The clear-reading hooded speedometer and tachometer are as before, but instrument lighting can be switched off with a flick-switch under the facia. The new steering wheel is pleasant to handle in spite of a rim which on first acquaintance seems too thick, but the ends of the spokes are a bit sharp to ungloved fingers. The steering seems to have been improved, although control is still reminiscent of stepping along a high-wire. The seats are also more comfortable with more resilient cushions. The useful lidded cubby-hole, under-facia shelf and lidded glove box between the front seats are retained. The bonnet was much easier to open than on the car I drove last year but the lid of the boot could not be closed quite as quietly. The “hot water bottle” containing the screen-washers’ fluid was the exact opposite of its appearance, as, although it is on the exhaust-manifold side of the engine compartment, the liquid in it froze all too easily right back to the control button (which is some way below the wipers’ flick-switch, whereas formerly a single control sufficed)—which suggests that it should be stiffly laced with FoMoCo anti-freeze in cold weather. Ford ME-1163B anti-freeze, put in last November effectively protected the cooling system after the Cortina had spent a night on a bleak Welsh hillside in the exceptionally cold weather of early March. And wipers and washers, after the latter had thawed, worked diligently.
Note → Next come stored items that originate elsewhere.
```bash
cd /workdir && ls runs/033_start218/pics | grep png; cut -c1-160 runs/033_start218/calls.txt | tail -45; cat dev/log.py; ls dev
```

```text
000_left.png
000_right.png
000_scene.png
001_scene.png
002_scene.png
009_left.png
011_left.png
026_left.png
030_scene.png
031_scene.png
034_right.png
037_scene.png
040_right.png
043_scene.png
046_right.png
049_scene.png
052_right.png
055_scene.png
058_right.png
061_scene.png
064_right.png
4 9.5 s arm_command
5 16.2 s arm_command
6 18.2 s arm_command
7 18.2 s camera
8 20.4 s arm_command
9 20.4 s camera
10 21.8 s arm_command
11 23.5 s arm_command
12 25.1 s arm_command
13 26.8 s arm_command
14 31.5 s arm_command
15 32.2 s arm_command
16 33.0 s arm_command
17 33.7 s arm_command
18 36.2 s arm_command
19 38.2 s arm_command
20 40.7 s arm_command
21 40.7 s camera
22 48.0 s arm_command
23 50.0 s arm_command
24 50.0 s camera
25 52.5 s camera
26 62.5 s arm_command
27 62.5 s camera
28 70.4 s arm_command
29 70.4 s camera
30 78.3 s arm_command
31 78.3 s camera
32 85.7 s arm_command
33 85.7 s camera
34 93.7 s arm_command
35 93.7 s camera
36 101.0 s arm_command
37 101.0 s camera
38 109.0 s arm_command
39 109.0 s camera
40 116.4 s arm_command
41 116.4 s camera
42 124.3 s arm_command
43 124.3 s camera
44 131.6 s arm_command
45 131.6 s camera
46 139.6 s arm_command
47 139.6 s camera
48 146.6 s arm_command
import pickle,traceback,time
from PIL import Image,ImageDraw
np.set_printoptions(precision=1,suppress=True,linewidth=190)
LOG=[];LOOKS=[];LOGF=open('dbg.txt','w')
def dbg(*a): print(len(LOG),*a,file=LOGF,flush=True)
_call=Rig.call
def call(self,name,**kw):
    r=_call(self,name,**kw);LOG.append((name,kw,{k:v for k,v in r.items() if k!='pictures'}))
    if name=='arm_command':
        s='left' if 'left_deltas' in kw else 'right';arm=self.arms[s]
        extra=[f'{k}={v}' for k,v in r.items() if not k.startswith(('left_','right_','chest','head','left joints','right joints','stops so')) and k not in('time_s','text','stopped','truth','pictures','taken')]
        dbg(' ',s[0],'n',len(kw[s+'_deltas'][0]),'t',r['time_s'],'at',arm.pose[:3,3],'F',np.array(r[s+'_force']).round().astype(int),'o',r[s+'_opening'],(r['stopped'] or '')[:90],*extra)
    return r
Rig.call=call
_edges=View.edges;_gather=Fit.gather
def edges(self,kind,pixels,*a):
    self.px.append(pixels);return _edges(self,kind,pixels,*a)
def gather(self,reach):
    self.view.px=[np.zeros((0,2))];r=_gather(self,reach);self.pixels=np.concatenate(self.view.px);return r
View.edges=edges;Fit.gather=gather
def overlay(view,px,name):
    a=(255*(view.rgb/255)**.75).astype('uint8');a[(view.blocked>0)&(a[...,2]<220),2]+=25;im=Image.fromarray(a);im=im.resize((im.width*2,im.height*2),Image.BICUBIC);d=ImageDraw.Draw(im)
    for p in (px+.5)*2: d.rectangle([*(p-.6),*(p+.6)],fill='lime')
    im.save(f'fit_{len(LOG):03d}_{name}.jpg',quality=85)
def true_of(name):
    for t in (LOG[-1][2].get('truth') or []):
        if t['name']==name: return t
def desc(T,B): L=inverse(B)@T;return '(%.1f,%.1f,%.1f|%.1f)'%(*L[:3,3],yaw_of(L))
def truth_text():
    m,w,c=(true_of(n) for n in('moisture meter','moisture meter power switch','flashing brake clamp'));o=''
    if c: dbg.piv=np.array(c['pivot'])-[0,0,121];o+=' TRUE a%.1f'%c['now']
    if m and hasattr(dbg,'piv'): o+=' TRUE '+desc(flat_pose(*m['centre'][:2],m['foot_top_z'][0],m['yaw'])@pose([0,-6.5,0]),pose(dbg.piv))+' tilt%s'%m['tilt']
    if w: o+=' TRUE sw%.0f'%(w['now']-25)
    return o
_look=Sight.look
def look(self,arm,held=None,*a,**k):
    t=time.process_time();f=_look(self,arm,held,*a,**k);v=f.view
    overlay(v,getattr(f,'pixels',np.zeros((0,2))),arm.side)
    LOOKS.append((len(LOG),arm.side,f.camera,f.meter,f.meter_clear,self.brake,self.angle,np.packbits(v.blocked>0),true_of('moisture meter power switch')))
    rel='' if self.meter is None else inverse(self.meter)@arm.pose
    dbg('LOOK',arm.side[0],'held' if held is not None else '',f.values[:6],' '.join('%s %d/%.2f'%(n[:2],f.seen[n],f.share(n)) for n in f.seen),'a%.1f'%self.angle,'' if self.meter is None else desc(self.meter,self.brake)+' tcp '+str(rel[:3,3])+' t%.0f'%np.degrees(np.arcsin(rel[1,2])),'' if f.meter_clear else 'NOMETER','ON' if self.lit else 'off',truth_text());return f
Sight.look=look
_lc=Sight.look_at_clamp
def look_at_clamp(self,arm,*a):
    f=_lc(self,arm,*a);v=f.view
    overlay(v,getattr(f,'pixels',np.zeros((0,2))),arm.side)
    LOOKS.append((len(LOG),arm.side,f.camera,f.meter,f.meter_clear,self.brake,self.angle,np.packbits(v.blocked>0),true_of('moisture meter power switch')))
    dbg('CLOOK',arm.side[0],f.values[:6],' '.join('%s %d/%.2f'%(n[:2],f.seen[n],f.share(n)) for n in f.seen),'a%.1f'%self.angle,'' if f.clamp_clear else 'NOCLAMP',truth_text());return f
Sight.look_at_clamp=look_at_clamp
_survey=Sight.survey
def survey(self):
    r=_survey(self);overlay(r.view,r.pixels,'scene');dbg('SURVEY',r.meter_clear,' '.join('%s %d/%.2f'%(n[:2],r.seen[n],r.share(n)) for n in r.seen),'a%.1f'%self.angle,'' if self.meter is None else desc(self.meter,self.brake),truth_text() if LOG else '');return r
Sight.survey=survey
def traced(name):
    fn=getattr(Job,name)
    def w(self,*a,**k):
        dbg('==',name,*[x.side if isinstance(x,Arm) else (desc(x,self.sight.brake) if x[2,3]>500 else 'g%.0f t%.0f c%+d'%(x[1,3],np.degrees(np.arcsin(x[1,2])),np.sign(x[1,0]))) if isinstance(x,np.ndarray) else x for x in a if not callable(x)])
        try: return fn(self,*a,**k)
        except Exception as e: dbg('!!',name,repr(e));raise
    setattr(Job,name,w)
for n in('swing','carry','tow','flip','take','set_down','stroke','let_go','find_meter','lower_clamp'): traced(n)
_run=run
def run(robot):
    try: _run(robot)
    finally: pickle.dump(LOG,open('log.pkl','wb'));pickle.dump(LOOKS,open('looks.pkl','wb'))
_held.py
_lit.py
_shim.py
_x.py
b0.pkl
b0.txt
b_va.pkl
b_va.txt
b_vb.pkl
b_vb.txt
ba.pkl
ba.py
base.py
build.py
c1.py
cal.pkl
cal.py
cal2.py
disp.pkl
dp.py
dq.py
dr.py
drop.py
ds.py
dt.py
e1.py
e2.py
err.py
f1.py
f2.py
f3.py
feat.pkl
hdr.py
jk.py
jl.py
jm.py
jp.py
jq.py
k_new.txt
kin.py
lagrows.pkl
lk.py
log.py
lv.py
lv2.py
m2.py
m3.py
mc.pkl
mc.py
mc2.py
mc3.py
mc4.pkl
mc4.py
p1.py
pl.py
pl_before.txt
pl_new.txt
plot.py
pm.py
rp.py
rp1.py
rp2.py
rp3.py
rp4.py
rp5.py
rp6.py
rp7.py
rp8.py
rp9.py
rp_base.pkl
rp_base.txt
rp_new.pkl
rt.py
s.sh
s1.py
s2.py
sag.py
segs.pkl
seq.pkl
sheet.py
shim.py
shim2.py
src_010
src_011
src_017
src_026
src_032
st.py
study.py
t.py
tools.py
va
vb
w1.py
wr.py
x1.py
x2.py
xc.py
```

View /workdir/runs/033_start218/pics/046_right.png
Under snow and ice conditions the traction was better than I had expected from a front-engine/rear-drive car, although the tyres were normal tubeless F7 Firestones. (Dunlop SP41s can be fitted if specified by the customer.) The capacity of the Cortina’s luggage boot never fails to surprise me, the only snag being that one is encouraged to load it so that the nose of the Ford is permanently in the air, when some means of adjusting the headlamps, as on the R16 Renault and Citroën, would be appreciated by oncoming drivers!
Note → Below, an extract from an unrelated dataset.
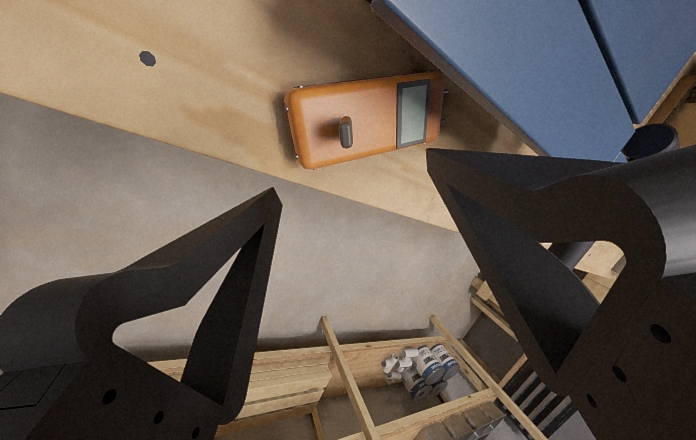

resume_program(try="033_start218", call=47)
There is no need for me to eulogise again the rapid acceleration and high speed of the GT version of the Ford Cortina. However, as some people have expressed surprise that a car of this performance will regularly return 30 m.p.g. or better of premium petrol, I was interested to see that the absolute range on a tankful on this latest version was 251 miles. If the maker’s capacity figure of 8 gallons is accepted, that represents over 31 m.p.g., mostly cruising at between 70 and 80 m.p.h. on a main-road journey. Thereafter the snows came, making conditions about as bad as they could be for a fuel consumption check, with much low-gear work, frequent cold starts followed by prolonged warming-up, and a journey through London traffic. Just out of interest I kept a check and the Ford still returned a figure of 29.1 m.p.g. in conditions which could hardly have been more unfavourable. After 700 miles the oil level had fallen by the equivalent of 1-1/2-pints. The dip-stick is obstructed by the drum of the enormous A.C. air-cleaner.
Thus the improved Cortina GT—the name “Consul” has been deleted from the front of the bonnet’s dummy air-intake. Outstanding is the new ventilating system, which, according to the hand-out literature, was tested by cigar-smoking development engineers from Sicily to Arctic Sweden. It is said that this Aeroflow ventilation combats car-sickness and allows four smokers and a non-smoker to travel together without discomfort. Not being fond of lung-cancer I funked this test but certainly the Ford engineers have evolved an excellent means of maintaining fresh-air within the car without complicated controls and without opening the windows.
This, together with economy, low price, and in the GT version a top speed of 94 m.p.h. and a s.s. 1/4-mile time of 18.7 sec., will ensure the continued sales-success of the Ford Cortina, which has sold to the tune of half-a-million in two years.— W. B.